Shin Bet tracking of coronavirus patients to end as ministers freeze legislation

Shin Bet tracking of coronavirus patients to end as ministers freeze legislation

Agency head said to express ‘discomfort’ at continuing tracing program so long as infection rates remain low; ministers push forward with legislation of contentious Coronavirus Law

A woman uses a cellphone as people wear face masks for fear of coronavirus in downtown Jerusalem, June 8, 2020. (Olivier Fitoussi/Flash90)
A woman uses a cellphone as people wear face masks for fear of coronavirus in downtown Jerusalem, June 8, 2020. (Olivier Fitoussi/Flash90)

The Shin Bet will halt its months-long program of tracking the movements of coronavirus patients after the government decided Monday to freeze legislation that would allow the policy to continue.

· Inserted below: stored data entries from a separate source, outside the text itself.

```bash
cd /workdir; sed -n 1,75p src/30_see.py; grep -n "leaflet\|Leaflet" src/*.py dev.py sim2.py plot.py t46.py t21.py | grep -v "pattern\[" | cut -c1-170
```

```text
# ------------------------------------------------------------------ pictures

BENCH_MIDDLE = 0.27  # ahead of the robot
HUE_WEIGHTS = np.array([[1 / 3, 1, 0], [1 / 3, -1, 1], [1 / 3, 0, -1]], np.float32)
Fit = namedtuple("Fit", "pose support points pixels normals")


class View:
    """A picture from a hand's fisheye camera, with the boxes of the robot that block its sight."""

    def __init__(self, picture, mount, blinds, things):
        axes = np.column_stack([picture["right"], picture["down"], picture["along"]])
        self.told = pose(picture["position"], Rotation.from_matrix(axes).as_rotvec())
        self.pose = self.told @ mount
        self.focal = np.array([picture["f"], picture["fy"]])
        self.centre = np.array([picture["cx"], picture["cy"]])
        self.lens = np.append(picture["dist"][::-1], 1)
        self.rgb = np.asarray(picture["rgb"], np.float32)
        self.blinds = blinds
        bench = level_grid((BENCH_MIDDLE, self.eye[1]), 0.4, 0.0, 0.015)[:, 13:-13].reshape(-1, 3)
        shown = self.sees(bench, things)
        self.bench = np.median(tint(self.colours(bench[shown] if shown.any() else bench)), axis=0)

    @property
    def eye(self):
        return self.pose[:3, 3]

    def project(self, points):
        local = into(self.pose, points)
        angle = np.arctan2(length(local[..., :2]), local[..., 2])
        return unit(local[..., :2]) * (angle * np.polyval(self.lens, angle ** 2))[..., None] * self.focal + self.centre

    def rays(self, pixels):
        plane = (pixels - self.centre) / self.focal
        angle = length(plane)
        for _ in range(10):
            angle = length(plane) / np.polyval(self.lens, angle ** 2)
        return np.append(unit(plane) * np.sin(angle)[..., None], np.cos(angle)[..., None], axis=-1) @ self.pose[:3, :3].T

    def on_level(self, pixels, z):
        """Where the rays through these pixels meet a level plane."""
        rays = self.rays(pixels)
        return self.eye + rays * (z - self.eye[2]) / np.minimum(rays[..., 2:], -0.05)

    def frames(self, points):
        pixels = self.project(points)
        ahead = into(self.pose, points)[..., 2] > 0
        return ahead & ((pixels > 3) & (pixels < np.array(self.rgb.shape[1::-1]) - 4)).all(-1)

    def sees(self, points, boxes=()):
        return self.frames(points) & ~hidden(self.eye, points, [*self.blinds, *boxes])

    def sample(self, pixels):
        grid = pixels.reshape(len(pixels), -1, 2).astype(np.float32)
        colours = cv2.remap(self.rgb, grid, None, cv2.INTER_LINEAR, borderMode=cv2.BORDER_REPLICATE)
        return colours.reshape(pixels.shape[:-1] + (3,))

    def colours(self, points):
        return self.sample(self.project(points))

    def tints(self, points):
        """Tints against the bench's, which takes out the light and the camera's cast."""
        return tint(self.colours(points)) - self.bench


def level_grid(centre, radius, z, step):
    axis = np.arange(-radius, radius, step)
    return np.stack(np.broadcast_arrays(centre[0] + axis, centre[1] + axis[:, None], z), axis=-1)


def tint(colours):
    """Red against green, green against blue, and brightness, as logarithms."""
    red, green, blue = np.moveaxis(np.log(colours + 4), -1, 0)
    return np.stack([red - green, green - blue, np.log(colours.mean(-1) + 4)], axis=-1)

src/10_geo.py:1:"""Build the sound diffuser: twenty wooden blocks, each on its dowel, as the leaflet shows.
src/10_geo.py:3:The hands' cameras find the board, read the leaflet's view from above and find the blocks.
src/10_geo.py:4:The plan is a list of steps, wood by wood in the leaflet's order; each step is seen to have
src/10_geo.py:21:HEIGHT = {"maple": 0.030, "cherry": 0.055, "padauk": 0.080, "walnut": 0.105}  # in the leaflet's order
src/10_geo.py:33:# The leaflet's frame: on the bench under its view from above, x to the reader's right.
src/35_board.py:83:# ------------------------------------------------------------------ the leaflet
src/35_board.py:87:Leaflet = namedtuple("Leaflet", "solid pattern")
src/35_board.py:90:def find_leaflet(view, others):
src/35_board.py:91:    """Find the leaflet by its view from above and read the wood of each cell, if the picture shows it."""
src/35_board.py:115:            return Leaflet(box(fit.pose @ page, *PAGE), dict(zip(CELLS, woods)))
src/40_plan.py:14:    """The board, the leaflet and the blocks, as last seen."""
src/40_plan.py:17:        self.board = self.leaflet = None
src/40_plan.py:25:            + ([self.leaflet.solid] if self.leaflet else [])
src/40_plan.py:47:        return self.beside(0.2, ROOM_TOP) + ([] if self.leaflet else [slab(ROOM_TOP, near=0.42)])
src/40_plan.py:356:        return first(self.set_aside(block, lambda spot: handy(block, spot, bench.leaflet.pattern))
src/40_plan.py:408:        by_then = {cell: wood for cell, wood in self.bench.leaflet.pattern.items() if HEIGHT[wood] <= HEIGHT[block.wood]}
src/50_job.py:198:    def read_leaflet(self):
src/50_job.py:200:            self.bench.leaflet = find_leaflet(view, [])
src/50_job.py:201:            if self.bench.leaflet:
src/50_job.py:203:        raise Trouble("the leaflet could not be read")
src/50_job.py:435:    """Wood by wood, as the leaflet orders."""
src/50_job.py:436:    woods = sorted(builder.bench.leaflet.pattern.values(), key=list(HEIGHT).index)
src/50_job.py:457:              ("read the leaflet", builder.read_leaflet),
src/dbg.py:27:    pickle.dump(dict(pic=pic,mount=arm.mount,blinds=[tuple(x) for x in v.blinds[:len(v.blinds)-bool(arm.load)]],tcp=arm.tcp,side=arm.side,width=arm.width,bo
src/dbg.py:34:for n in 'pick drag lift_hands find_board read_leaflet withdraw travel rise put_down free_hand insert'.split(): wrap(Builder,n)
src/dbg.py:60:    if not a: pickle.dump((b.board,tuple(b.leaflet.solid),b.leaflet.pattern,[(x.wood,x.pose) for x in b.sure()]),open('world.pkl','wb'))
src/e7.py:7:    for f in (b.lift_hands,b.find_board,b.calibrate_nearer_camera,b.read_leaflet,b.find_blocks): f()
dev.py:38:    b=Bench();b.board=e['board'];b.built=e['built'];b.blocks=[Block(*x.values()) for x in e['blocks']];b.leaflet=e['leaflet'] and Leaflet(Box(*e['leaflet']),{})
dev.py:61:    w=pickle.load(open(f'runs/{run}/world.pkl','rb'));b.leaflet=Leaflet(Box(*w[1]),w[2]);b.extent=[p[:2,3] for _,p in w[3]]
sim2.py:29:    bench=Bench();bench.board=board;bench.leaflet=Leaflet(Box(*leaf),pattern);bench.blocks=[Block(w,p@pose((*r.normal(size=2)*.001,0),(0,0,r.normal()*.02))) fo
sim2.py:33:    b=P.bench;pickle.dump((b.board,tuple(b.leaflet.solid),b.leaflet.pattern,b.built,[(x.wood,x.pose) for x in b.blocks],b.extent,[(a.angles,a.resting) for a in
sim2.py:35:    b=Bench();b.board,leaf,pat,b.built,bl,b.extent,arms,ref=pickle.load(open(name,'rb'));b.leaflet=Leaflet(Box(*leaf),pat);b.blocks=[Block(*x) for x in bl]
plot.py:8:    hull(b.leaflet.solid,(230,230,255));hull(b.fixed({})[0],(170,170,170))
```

The move came after ministers in the so-called coronavirus cabinet, charged with handling the pandemic, failed to agree on a version of the bill to pursue, and after Shin Bet chief Nadav Argaman reportedly told them the agency did not believe continuing the program was necessary at this time in light of low infection rates.

Ministers left the option open to resume work on the bill should infections once again balloon.

Shin Bet is now set to halt all tracking in the coming days.

The coronavirus cabinet did approve advancing the Coronavirus Law, a contentious piece of legislation that enshrines into law government emergency powers in case of a new outbreak. That bill has been denounced by critics as giving the state sweeping powers that would infringe on personal rights.

The bill is a softened version of previously proposed legislation that drew widespread outrage for giving police the right to enter homes with no warrant, and awarding some other powers to the government to suspend normal regulations in an emergency. The section allowing police ingress into private homes is missing from the new version. Meanwhile the prime minister can no longer declare an emergency on his own, but rather must have cabinet approval.

The bill also empowers the government to apply lockdowns and order people into quarantine, as well as giving police the power to disperse public gatherings under the threat of fines or even prison sentences, though the right to demonstrate is preserved.

The special powers are granted to the government for 45 days, with the Knesset able to extend the emergency period every 30 days for up to 10 months.

The bill will now be discussed by the Ministerial Committee for Legislation, where it is expected to receive government backing before making its way through the Knesset.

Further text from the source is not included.